I am currently working on a hybrid memoir using experimental forms/structures, poetry, and flash and experimenting with finding the places where my writing overlaps my visual art. A psychic once told me I would find happiness in marrying my creativity and my spirituality and that thought simmers as I find ways to talk about my experience with gender and queerness and disability, aging and brain injury and all the ways they intersect.

I am also currently seeking representation for my young adult novel, Leaving Wonderland.

Leaving Wonderland is the story of ice hockey phenom Lucy Dunn. The story begins three months after her third concussion. She is still not back on the ice, only going to school half days and spends hours sleeping in the bottom of her closet. Her brain injury symptoms; memory loss, difficulty controlling her emotions (anger/crying), trouble concentrating and extreme cognitive fatigue cause her to alienate friends and family. Wonderland is her escape. It is a place in her mind that is a peaceful oasis out beyond the agitation of not remembering or frustration of not being able to make a decision. It is the place where she just accepts that she won’t ever find the memory, word, thought.

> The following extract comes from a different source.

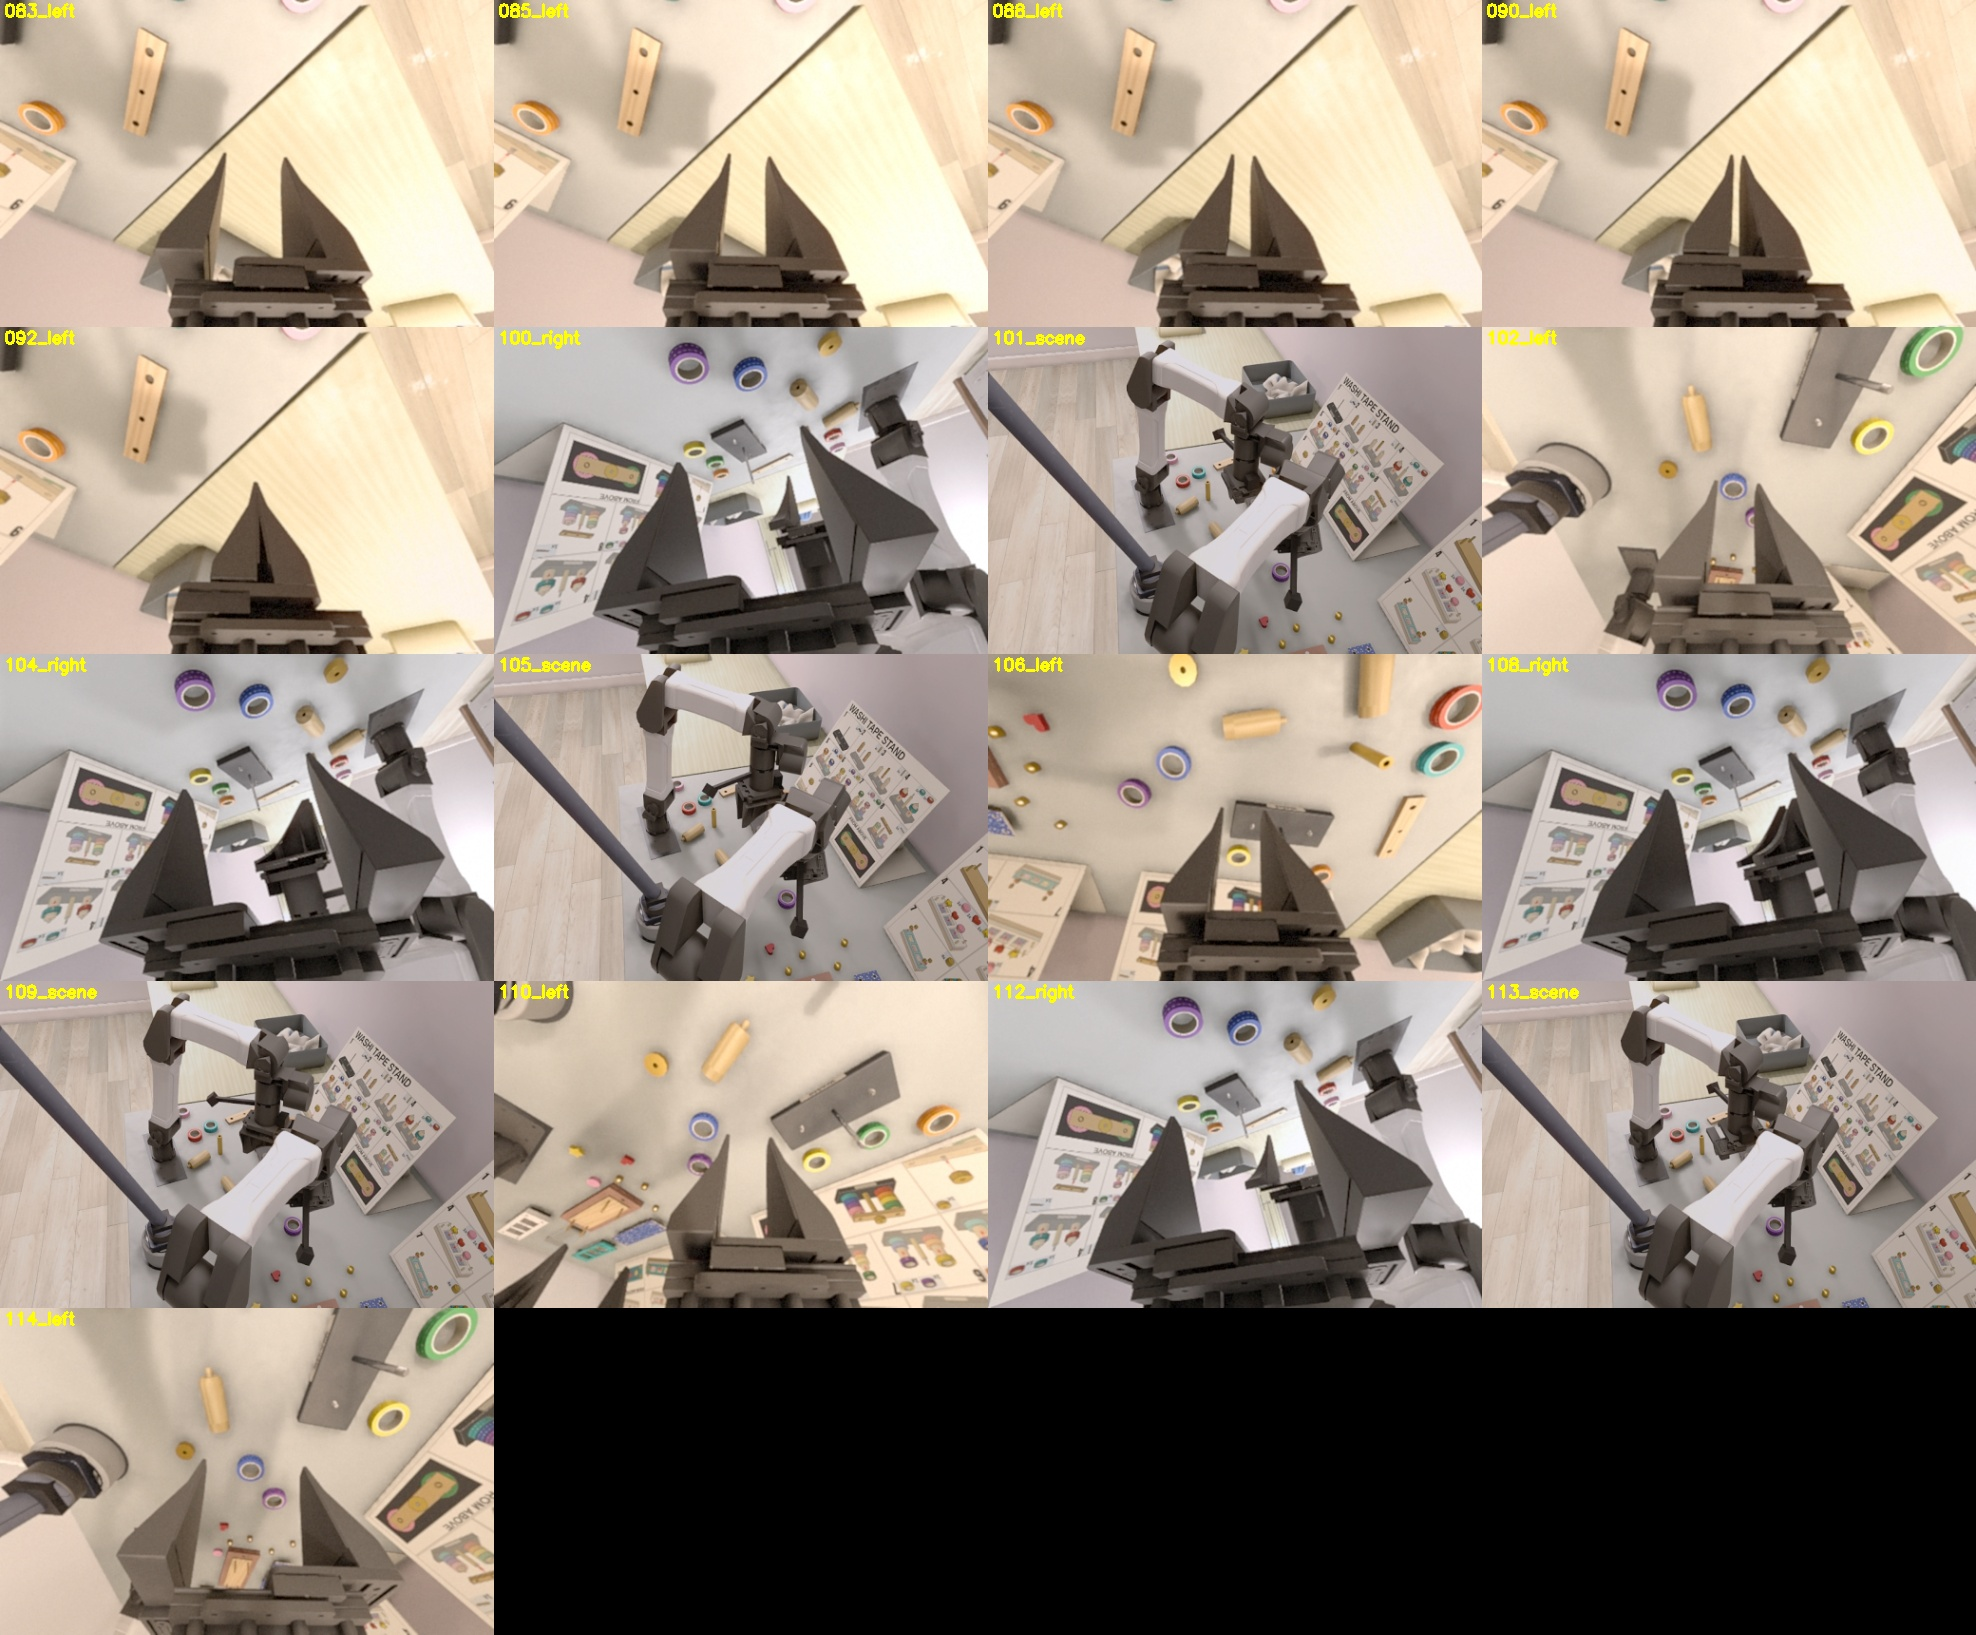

When she inherits a vintage pickup truck that was once owned by the father she never knew, she is given a reason to climb out of the closet. She meets William and Ricky, two students in the auto mechanics class at the vocational division of her school. William makes her laugh and seems to only be serious when talking about engines. But, it is Ricky, the quietly dapper girl who explains fuel, air, spark, compression, who captures Lucy’s attention.

Leaving Wonderland is a story about the everyday experience of brain injury and what happens when opportunity arises from loss.